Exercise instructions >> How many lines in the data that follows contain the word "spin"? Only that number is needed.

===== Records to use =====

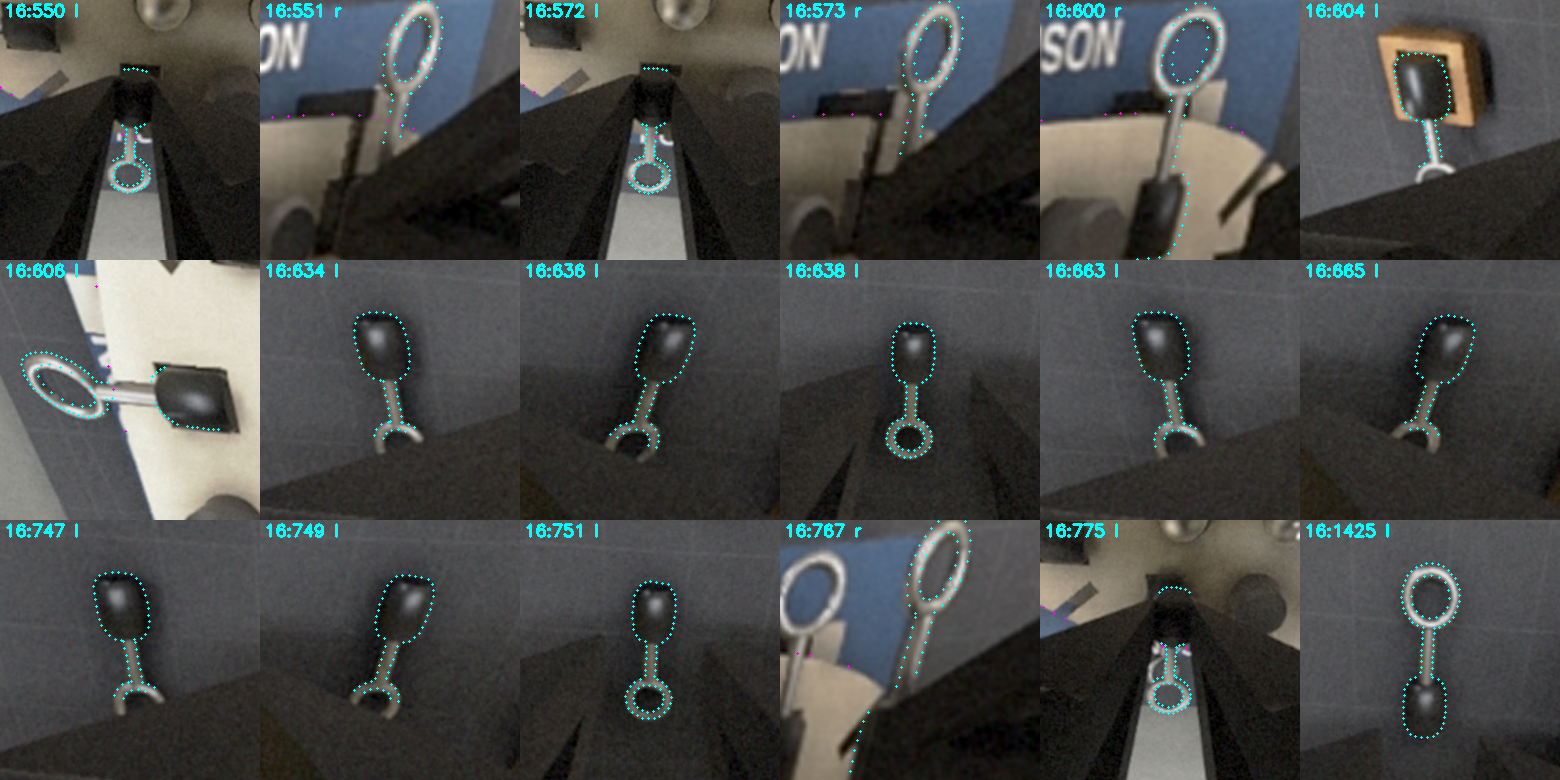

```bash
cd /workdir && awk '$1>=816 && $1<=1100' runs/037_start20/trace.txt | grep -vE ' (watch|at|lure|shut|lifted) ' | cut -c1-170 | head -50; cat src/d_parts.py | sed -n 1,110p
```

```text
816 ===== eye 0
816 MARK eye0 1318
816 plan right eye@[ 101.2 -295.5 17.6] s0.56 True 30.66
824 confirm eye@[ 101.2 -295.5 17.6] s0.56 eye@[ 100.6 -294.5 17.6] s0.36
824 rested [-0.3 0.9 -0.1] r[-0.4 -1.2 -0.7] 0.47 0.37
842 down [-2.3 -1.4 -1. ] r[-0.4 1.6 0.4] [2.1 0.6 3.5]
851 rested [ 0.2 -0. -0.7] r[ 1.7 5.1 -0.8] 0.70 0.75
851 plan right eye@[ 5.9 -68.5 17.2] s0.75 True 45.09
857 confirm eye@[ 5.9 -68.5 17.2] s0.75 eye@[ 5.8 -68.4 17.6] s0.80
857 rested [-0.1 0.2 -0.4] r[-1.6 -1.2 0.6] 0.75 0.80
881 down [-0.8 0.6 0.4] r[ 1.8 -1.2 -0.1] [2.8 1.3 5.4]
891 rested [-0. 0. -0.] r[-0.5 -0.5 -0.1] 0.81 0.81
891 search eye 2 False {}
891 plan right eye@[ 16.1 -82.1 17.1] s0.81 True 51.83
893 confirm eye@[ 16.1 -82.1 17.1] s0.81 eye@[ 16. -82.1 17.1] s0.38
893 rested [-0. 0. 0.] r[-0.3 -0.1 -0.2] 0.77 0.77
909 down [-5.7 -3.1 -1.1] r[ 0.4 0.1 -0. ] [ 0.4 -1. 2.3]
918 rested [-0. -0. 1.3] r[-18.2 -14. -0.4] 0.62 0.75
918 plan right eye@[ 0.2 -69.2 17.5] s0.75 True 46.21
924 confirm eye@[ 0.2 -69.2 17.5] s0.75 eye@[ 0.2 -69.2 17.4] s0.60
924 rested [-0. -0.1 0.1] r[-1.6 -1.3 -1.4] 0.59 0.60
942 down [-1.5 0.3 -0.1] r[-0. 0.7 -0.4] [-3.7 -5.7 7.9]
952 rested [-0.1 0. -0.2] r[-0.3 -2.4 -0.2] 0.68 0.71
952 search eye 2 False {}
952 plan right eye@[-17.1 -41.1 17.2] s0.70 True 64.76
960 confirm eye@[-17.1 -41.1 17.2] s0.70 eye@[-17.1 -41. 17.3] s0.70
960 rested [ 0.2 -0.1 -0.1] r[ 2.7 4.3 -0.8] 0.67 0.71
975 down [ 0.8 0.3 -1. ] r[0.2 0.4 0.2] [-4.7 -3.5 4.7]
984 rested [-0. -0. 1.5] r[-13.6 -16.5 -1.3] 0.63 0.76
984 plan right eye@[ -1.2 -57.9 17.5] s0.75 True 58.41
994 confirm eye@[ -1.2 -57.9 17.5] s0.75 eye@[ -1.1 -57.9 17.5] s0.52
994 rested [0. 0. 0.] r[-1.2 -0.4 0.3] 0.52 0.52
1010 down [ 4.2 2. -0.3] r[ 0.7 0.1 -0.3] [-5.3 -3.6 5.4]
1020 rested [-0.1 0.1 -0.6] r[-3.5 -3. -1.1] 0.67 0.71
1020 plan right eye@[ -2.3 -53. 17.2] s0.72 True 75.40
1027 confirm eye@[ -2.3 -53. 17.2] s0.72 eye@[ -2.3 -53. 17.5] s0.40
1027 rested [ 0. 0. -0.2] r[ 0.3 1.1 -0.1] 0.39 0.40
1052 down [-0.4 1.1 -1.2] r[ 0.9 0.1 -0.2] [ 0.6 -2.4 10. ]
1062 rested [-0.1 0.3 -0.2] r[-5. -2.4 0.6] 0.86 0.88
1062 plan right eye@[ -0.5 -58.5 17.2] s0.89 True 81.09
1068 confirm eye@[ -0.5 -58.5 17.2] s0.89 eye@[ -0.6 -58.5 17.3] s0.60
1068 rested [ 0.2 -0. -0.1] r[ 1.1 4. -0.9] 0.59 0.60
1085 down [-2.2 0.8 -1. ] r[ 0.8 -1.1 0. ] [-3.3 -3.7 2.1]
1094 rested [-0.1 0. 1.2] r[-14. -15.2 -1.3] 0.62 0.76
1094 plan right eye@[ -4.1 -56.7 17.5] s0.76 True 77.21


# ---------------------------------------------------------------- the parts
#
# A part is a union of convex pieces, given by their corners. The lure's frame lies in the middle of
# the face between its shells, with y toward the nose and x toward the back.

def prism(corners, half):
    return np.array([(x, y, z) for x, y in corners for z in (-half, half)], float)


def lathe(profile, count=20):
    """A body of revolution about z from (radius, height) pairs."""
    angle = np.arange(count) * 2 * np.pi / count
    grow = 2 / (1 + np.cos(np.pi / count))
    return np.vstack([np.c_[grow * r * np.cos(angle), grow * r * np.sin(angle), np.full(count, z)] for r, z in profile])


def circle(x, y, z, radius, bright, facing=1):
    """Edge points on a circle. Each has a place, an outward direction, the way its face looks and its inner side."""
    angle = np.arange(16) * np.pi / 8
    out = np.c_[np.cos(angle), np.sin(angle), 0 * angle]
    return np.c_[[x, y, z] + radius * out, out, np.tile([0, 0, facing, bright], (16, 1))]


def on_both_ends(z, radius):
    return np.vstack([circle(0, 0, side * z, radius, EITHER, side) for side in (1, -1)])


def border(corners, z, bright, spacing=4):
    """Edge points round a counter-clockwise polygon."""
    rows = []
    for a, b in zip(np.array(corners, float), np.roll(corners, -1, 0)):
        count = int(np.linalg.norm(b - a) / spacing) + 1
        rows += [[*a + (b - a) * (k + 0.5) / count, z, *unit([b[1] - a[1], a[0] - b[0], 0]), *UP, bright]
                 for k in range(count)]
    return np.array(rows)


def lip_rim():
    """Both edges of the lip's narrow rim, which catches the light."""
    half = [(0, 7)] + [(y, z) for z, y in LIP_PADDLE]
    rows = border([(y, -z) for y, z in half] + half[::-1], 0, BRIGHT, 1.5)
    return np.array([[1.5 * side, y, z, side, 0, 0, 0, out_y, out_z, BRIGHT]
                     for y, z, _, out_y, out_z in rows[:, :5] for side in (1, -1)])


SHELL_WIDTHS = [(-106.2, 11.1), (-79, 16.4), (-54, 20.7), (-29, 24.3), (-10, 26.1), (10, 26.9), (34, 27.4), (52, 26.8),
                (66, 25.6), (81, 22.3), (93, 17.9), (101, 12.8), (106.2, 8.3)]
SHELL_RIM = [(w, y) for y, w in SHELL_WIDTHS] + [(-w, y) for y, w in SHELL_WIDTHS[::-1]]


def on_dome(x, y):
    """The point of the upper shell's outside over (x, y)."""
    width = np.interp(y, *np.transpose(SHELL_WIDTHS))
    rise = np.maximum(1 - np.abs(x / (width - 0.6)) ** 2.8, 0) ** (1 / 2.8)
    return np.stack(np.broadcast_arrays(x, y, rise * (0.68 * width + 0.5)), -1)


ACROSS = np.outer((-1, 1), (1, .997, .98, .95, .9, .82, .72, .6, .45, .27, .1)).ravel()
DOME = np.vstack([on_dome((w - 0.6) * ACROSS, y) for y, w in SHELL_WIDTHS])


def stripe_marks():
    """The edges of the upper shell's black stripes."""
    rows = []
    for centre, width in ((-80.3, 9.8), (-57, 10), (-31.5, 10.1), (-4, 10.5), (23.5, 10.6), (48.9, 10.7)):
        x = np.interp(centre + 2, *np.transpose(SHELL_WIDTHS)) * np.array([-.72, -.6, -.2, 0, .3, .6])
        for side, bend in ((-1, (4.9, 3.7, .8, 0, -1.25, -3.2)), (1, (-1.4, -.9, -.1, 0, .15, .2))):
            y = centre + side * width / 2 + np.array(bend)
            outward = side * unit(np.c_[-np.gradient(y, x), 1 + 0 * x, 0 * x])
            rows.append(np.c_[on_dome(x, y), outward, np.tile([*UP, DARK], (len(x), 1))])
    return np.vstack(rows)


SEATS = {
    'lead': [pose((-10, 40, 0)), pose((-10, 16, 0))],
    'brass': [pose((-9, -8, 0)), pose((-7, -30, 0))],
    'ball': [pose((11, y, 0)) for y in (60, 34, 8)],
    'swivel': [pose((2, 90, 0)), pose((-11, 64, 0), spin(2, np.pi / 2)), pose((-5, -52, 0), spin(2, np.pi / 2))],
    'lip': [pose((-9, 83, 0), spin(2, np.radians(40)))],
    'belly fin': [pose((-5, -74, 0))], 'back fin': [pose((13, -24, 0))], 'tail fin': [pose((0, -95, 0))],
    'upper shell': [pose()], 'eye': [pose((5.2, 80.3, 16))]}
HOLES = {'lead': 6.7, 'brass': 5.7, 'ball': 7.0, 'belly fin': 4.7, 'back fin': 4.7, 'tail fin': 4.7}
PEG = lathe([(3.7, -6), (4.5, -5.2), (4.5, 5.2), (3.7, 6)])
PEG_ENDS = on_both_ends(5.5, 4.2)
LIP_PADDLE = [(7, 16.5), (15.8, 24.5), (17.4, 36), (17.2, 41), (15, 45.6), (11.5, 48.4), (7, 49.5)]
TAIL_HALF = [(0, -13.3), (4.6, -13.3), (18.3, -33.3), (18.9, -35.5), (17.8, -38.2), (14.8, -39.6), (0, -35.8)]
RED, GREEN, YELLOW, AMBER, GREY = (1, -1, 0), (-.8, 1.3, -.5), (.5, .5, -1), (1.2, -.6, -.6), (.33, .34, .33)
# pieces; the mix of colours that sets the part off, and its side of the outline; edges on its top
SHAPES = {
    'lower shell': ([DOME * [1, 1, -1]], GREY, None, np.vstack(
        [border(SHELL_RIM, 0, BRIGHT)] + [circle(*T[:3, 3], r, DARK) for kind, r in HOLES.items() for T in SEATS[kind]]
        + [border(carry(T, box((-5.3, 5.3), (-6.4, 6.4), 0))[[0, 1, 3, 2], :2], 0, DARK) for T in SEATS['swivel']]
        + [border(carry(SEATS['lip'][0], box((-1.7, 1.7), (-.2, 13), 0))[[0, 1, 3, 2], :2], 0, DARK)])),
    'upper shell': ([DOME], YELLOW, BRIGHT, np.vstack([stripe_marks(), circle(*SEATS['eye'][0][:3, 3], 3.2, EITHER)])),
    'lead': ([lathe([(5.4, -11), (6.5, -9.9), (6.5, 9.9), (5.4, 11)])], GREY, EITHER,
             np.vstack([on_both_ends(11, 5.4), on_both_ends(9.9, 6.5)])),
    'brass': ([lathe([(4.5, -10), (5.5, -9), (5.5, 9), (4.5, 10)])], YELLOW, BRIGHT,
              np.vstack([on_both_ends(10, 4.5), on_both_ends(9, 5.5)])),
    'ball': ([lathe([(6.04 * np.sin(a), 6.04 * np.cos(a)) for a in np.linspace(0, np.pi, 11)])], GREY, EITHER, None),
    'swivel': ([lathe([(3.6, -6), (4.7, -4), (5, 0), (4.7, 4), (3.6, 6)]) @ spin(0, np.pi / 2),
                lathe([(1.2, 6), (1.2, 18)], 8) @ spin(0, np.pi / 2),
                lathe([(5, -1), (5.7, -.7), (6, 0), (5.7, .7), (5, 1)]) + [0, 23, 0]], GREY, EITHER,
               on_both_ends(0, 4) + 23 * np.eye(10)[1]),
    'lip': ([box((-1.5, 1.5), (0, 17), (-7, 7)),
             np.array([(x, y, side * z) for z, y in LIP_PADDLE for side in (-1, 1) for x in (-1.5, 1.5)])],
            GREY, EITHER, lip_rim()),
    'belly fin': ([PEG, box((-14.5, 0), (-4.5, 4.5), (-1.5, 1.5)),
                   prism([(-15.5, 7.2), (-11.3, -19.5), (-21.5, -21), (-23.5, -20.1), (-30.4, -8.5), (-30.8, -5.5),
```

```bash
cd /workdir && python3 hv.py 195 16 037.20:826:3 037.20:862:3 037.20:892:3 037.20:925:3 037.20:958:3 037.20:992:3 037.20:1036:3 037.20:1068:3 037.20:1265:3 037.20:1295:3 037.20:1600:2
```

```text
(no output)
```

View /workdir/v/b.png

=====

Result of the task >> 4